Asperger's and Communication (Part 2)
We are not compatible with the school system because we don't know how to behave and it doesn't stretch us (I hated it but fitted in better than many in my position, except when it came to maths. A certain teacher aimed questions at me, in front of the whole class, deliberately to humiliate me as he knew I couldn't answer them).
We are non conformist, not because we deliberately want to rebel against authority but because we don't have the social skills to fit in (we are size ten feet in size five shoes as I once put it). Our rebellions (temper tantrums) are because of sensory overload. Like a bucking bronco we kick off unwanted pressure and distractions from outside. For instance when I was a volunteer at The Dunn Nutrition Centre in Cambridge, I lost my temper because my room was beside the toilet block and I got fed up with banging doors and toilet seats. I locked the entrance into it and threw the keys in the courtyard, leaving shortly after that.
Digestive sensitivity (histamine reaction to wheat and food additives), disclosed themselves through indigestion, hay fever and twenty odd years of migraines. It may also be why I have to continually crack joints in my body (not only knuckles but knees, wrists, neck, lower back, between the shoulder blades, ankles and for some odd reason my left big toe but not my right). I also have restless leg syndrome, which is probably an offshoot of this. I also flick, tap and raise individual fingers, which I assume is my form of ticking but not like a clock.
Why is apparent deafness is one of autism's principle symptoms? Well that is because hyper visual concentration means shutting out all distractions from the other senses and that includes sound, hence the appearance of deafness. Even ordinary people need to do that because sound especially, turns our attention outwards into the world and away from visual attention aimed down and in.

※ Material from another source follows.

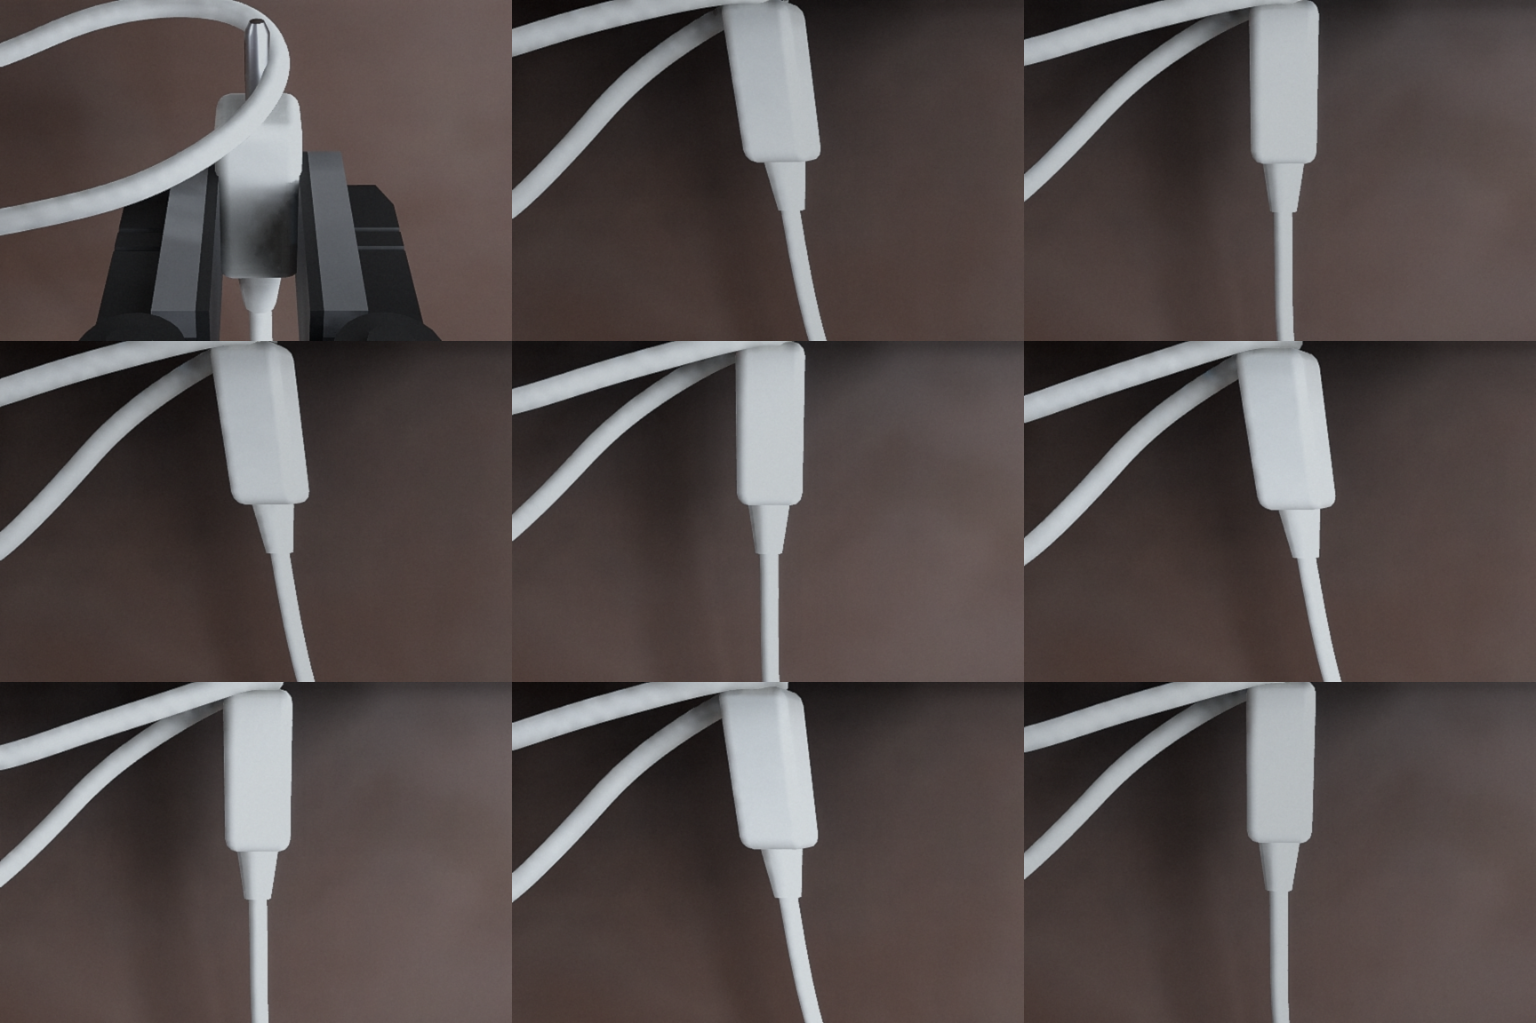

The OCD component is I believe two fold but related. The first is the obvious fear of contagion (disease mostly) and the second is a fear of chaos. This is why we have our own rituals and the urge to create order around us (disease and dis-ease as objective and subjective parts of the condition). Illness creates internal chaos in our bodies and dis-order does the same thing with our minds.
Visual thinkers like me can instantly see answers to why things are the way they are. If you look at my writings (philosophical speculation), you will see that they are formulaic or even balanced equations, unless I didn't write my thoughts down instantly when they came to me, in which case they would have rambled into lengthy diatribes, no better in most cases than anyone else.
I too find talk confusing because of its speed and the efforts of verbalisers to work in depth is minimised. Temple Grandin’s point about the blind using bat echo location, falls into line with my point about sign language and forcing the deaf to talk. They have no sonic feedback ability, so cannot improve their ability to talk. They do see however and can speak with their hands as quickly and fluently as verbal speakers can with their mouths. My next door neighbour has developed motor neurone disease, so can no longer speak clearly but her handwriting is still as legible as it ever was, so this remains her principle means of communication.
Alters, valences and MPD sufferers are all attempts to take on the characteristics of those who are more successful in society than we are (adopt their persons).
At school my maths teacher at secondary level, always picked on me because he knew I couldn't answer any abstract questions he threw me. Then on the last day of the final term in his class, he produced a game for the whole of the class to solve and I was the only one to work it out because it was visual (you have two rows of three coins, arranged so that the top row is offset, sitting on the bottom row: all the coins touch two others and you have to turn the design into a circle by moving one coin at a time, so that they still touch two other coins, until the figure is complete).
When the autistic talk about their condition being a traumatic experience, they are correct. My wife broke her wrist about a month ago and since then has had an NT arm and an autistic arm. The injured hand is ultra sensitive. When she uses it to touch the sleeve of her jacket, it feels like sack cloth she says but the other hand has no such effect (hot and cold are equally contrary).
When I used to have migraines, it was the same for me but there was little discernible difference in body sides just a whole body sensitivity to touch, light, sound, smell and taste (in all cases input was too much). This makes me wonder if it's the same for epileptics and stroke victims? Is autism simply nerve damage that remains undetectable by our present medical technology, which in turn is not sensitive enough to pick up such data?